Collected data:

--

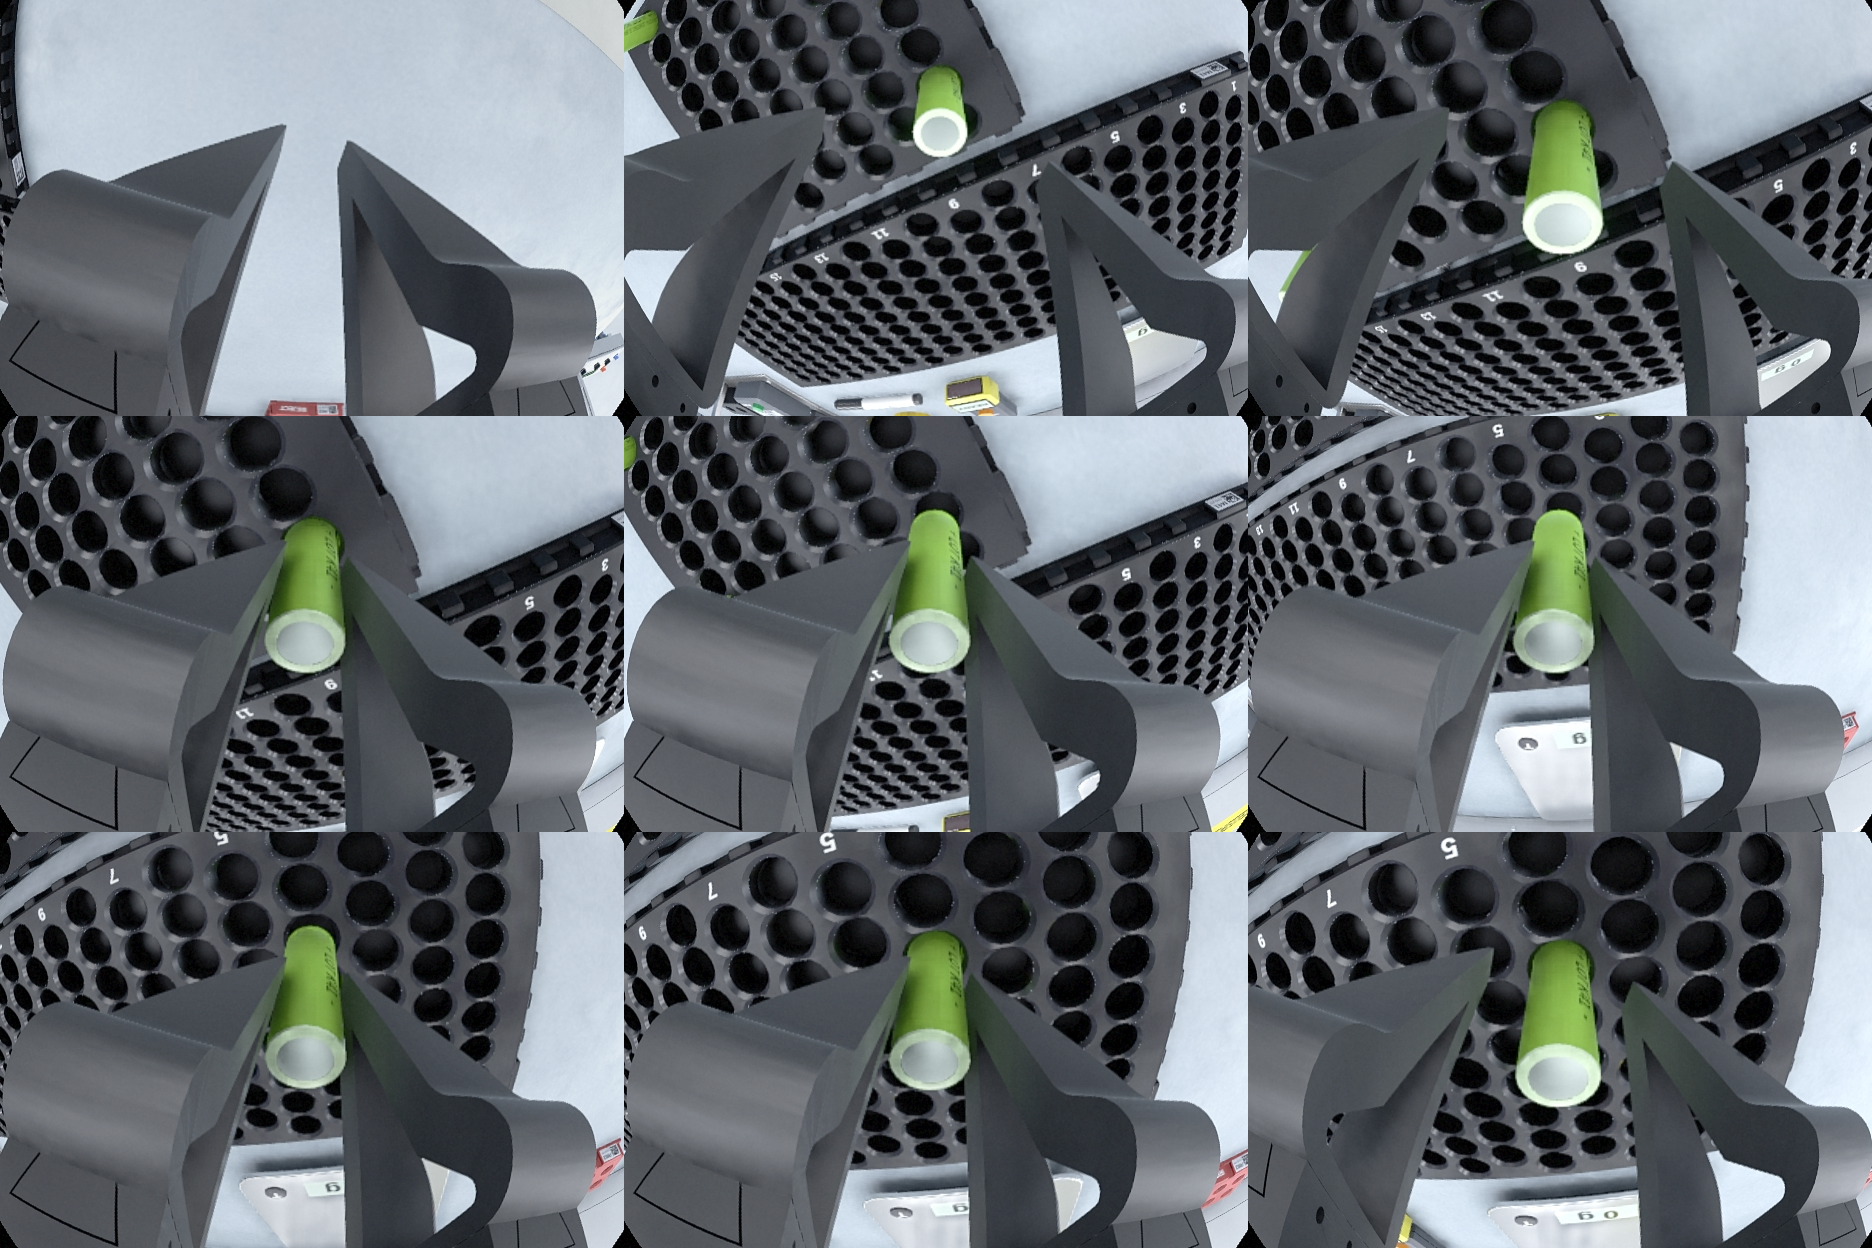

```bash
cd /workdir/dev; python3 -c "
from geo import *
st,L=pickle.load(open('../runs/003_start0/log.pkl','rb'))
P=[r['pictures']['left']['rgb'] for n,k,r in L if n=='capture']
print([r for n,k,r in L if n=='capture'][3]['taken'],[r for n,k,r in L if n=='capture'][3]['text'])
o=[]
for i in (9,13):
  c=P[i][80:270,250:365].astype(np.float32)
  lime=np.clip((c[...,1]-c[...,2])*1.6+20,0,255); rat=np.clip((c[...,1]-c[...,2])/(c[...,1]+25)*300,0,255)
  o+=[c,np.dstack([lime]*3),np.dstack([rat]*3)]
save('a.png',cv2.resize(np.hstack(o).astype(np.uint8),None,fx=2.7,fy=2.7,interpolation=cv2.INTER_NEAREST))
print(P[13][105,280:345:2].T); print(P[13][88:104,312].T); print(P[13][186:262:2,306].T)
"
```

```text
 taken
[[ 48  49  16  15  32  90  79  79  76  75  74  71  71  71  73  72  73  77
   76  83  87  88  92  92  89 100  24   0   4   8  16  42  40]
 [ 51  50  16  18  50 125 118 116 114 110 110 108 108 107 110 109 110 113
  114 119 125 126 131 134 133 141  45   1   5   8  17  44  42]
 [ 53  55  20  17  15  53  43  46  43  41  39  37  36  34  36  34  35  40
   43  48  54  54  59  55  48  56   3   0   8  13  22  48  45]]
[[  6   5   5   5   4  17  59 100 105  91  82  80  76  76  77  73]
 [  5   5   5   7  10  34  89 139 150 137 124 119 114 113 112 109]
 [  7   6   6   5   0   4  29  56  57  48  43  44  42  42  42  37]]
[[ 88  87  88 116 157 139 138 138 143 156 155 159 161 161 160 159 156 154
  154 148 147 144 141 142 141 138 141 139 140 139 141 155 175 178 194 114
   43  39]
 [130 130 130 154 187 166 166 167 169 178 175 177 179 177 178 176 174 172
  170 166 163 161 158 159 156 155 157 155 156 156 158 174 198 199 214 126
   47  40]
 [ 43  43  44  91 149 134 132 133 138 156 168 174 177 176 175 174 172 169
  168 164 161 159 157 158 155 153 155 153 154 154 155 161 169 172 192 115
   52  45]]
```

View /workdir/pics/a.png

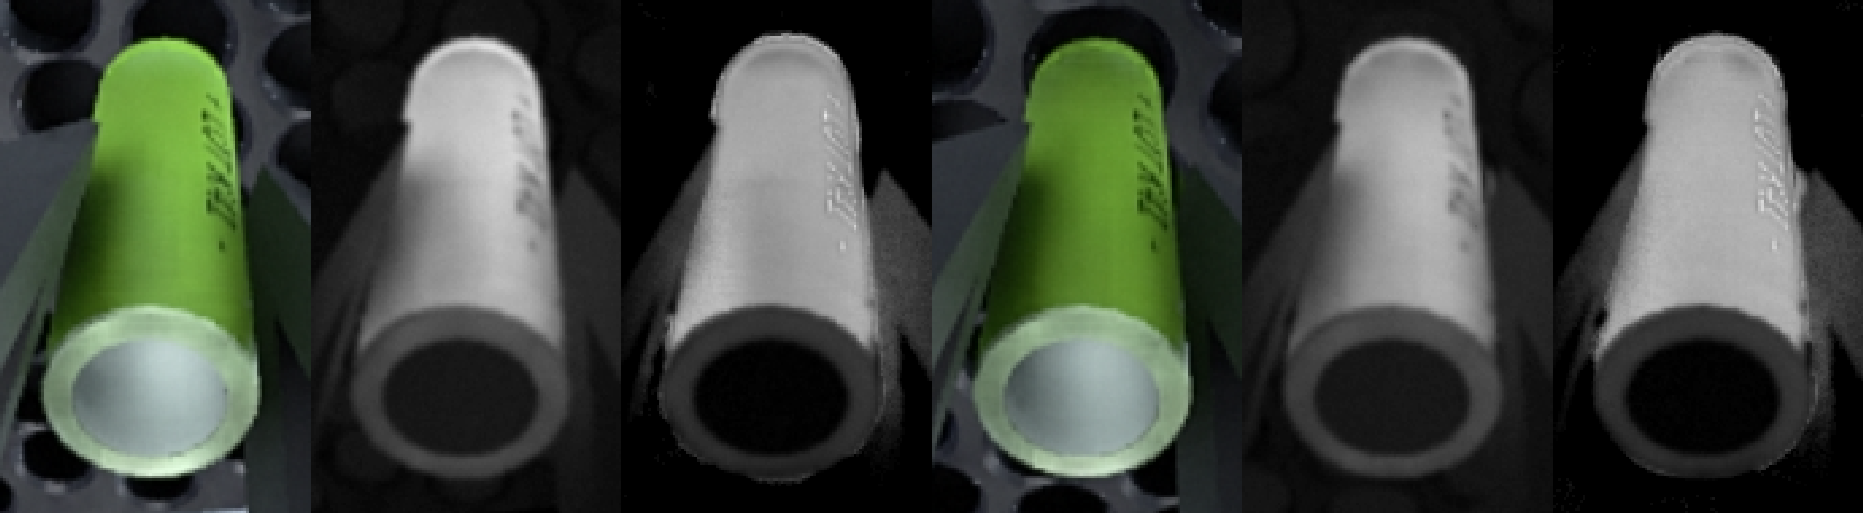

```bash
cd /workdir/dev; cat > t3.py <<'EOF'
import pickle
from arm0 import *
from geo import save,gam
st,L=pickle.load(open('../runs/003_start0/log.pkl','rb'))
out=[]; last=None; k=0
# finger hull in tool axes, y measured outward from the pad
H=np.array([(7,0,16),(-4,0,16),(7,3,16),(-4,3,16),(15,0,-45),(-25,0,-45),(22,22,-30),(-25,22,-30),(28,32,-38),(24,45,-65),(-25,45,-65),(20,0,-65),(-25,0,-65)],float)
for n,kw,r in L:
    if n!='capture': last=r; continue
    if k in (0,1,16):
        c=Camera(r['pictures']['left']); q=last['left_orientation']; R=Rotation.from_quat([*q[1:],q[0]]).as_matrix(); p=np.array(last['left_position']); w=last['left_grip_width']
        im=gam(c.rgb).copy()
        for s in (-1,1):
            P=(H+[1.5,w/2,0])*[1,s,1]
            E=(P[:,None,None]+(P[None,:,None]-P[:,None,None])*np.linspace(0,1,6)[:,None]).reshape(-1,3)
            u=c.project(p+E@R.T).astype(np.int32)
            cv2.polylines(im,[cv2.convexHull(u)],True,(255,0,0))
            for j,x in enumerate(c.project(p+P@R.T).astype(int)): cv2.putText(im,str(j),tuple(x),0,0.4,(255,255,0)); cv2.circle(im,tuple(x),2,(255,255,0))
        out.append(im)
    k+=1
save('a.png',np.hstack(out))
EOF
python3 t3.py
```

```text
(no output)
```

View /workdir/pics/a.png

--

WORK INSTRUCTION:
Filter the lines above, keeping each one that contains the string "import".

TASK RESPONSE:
from geo import *
import pickle
from arm0 import *
from geo import save,gam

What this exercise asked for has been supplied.